## FANDOM

148 Pages

Let us consider a sphere of hydrogen gas with mass $M$. If the electrons are degenerate then the radius of the sphere is completely determined. The degenerate pressure is given by $\hbar^2*n^{5/3} / m_e$, where $\hbar$ is Planck's constant, $m_e$ is the proton mass and $n$ is the electron number density. If the density is roughly constant then $n \approx M / m_p R^3$ where $m_p$ is the proton mass and $R$ is the radius of the sphere. In a hydrostatic equilibrium, this pressure balances gravity, so

$\frac{\hbar^2}{m_e} \left( \frac{M}{m_p R^3}\right)^{5/3} \approx \frac{G M^2}{R^4} \Rightarrow R \approx \frac{\hbar^2}{G m_e m_p^{5/3} M^{1/3}}$

A sphere whose mass is below the Chadrasekhar mass cannot contract below this radius.

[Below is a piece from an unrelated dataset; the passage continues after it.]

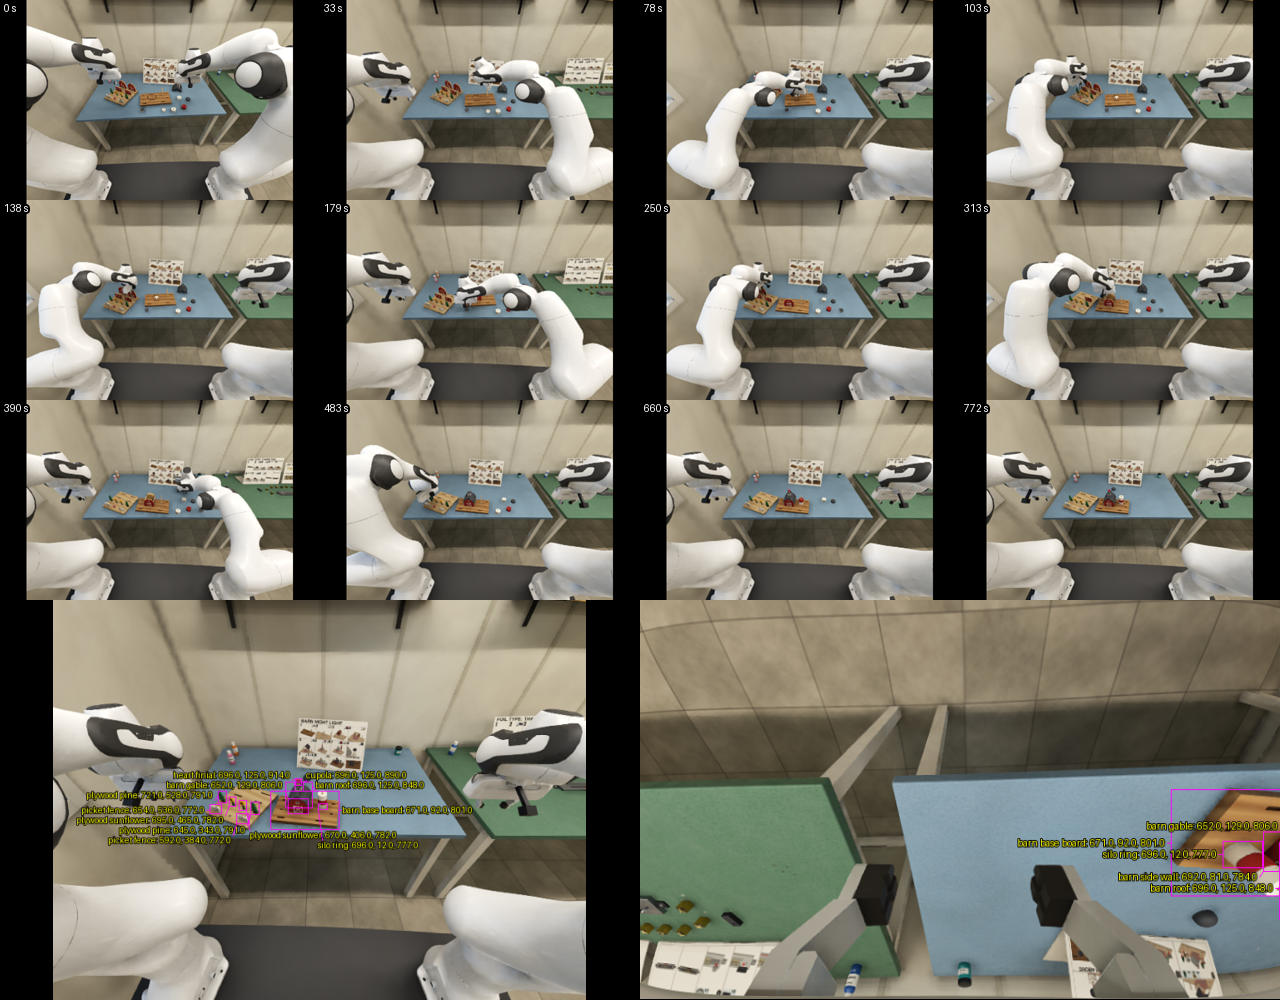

This therefore sets an upper limit on the temperature of a non - degenerate sphere

$k T \approx \frac{G M m_p}{R}$

If thermonuclear reactions require a certain threshold temperature ($T_i \approx 10^7 \rm K$) then below a certain mass degeneracy pressure will brake the collapse before thermonuclear reactions kick in

[1]$M_c \approx \frac{\left(k T_i \right)^{3/4} \hbar^{3/2}}{G^{3/2} m_p^{2} m_e^{3/4}} \approx 0.015 M_{\odot}$

This mass is therefore an upper limit on the mass of a brown dwarf.